The ‘piercingly insightful’ Laura Lippman
The ‘piercingly insightful’ Laura Lippman. Photograph: Tribune Content Agency LLC/Alamy

Kevin Powers, who served in the US army in Iraq, won various awards for his literary debut, The Yellow Birds. A Line in the Sand (Sceptre), his third novel, is still finely written, but I’m pleased to report that it’s definitely a thriller, drawing from Powers’s experiences of combat to create a cracking mystery. It begins with Arman, a former interpreter in Iraq, finding a body on the beach in Virginia. As detective Catherine Wheel and her new partner investigate, they discover more about Arman’s tragic past: how he witnessed something terrible and then survived an assassination attempt that killed his wife and young child. Was the murder connected to what he saw? We also meet young journalist Sally, whose brother was killed in combat and who is investigating a private corporation about to land a huge government defence contract. The novel gathers pace as the body count mounts and Cat and Sally team up to try to protect Arman, who is hauntingly depicted. Let’s hope Powers sticks to writing thrillers, because A Line in the Sand is a blast.

A woman is walking along a dark road late at night in a short skirt, phone out of battery, when a car slows to ask her if she needs help. She is looking for someone dangerous, the monster who took her sister. Is this the night her search comes to an end?

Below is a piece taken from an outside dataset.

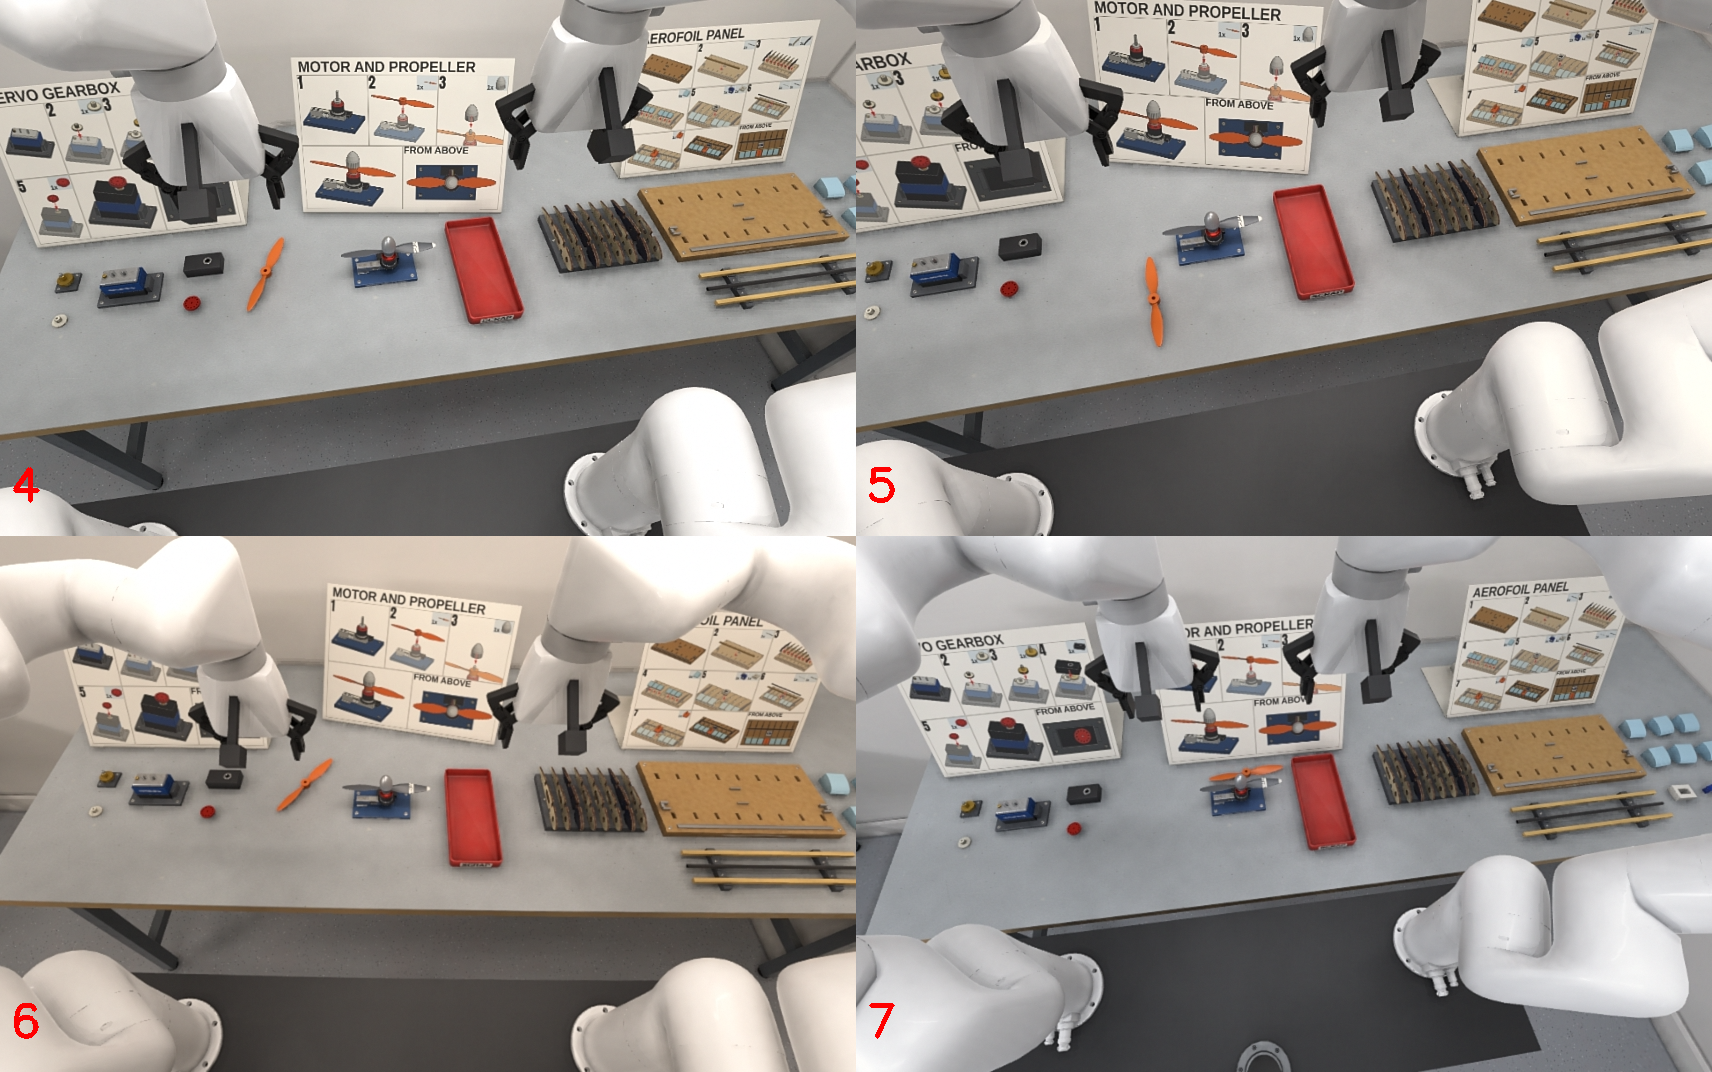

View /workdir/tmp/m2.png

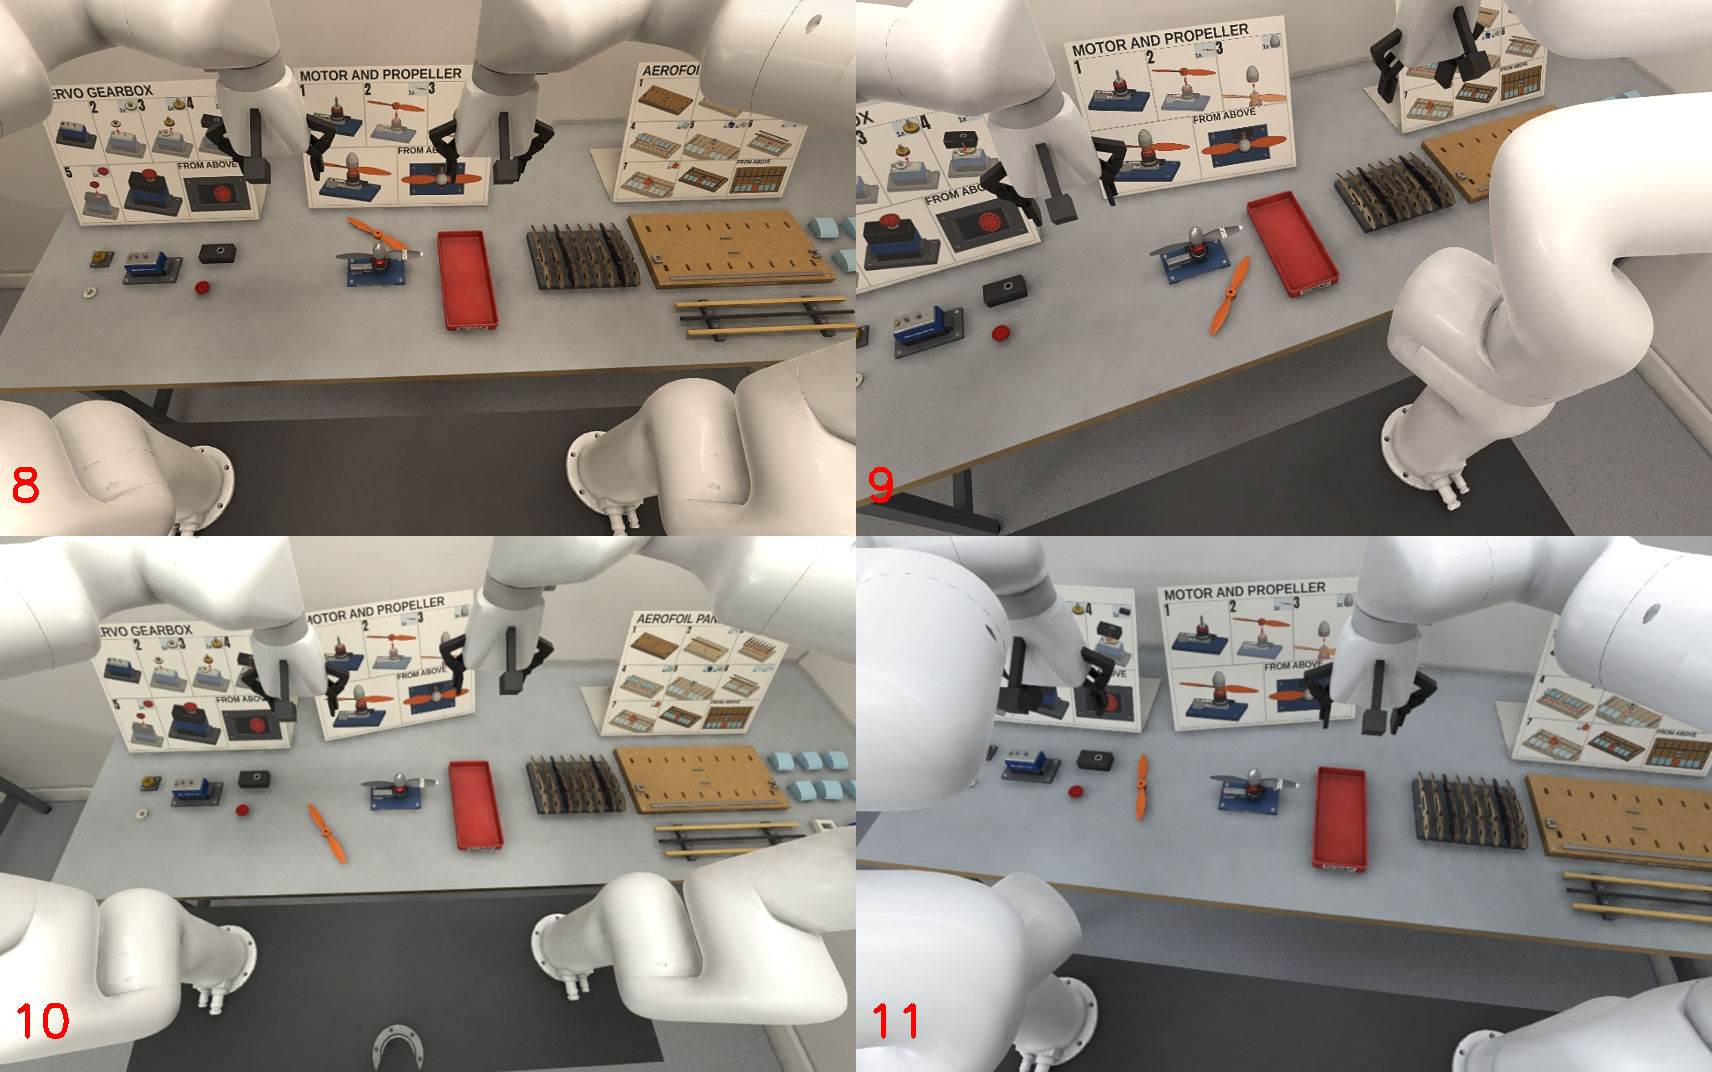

I was absolutely blown sideways by the twist in Catherine Ryan Howard’s The Trap (Bantam), a white-knuckle ride of a serial killer thriller. Loosely inspired by the women who went missing in Ireland’s “Vanishing Triangle”, it follows the story of Lucy, whose sibling Nicki disappeared months earlier, her phone abandoned near the pub she left alone. She is one of at least three Irish women who have gone missing, but the police investigation is making little headway, and Lucy, frustrated and desperate, decides to take matters into her own hands. Throw in the brilliant detective Denise and occasional chilling insights from the killer himself, and you’ve got a corker of a read.

Pitch a book to me as a “feminist update of Rosemary’s Baby”, as Danielle Valentine’s Delicate Condition (Profile) is described, and I am very interested. Anna Alcott is a famous actor who is desperate to have a baby with her husband, Dex. She is in the middle of a gruelling IVF regime, but her medicines keep getting lost and her medical appointments move around. Once she does fall pregnant, she asks herself whether this confusion is just “pregnancy brain”. Then the ultrasound of Anna’s child is stolen and the doctors tell her she has lost her baby. Written while the author was pregnant with her first child, Delicate Condition is an indictment of how women are treated during pregnancy, dismissed and ignored, their pain overlooked.